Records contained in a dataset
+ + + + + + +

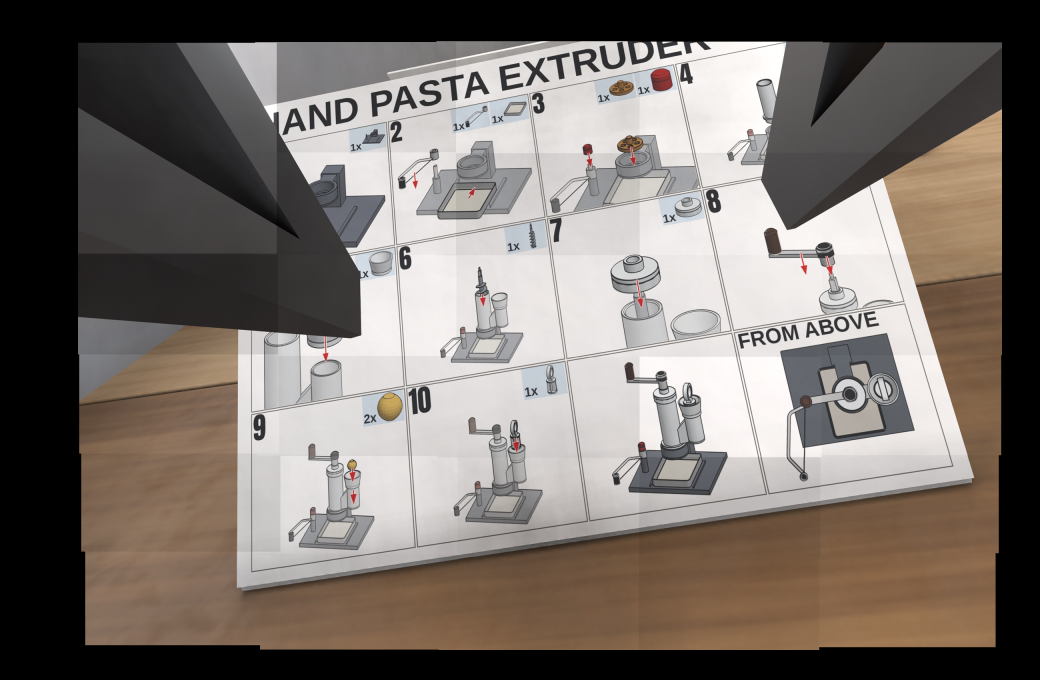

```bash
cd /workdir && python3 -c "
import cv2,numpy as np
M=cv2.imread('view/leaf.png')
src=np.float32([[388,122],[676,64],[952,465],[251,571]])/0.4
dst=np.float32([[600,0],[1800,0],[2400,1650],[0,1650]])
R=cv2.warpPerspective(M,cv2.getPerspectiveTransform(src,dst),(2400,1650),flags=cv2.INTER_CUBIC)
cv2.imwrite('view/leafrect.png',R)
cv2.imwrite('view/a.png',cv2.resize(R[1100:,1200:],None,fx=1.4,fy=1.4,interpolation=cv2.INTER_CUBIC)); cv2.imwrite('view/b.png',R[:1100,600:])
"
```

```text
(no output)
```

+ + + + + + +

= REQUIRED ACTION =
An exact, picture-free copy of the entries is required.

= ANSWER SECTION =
```bash
cd /workdir && python3 -c "
import cv2,numpy as np
M=cv2.imread('view/leaf.png')
src=np.float32([[388,122],[676,64],[952,465],[251,571]])/0.4
dst=np.float32([[600,0],[1800,0],[2400,1650],[0,1650]])
R=cv2.warpPerspective(M,cv2.getPerspectiveTransform(src,dst),(2400,1650),flags=cv2.INTER_CUBIC)
cv2.imwrite('view/leafrect.png',R)
cv2.imwrite('view/a.png',cv2.resize(R[1100:,1200:],None,fx=1.4,fy=1.4,interpolation=cv2.INTER_CUBIC)); cv2.imwrite('view/b.png',R[:1100,600:])
"
```

```text
(no output)
```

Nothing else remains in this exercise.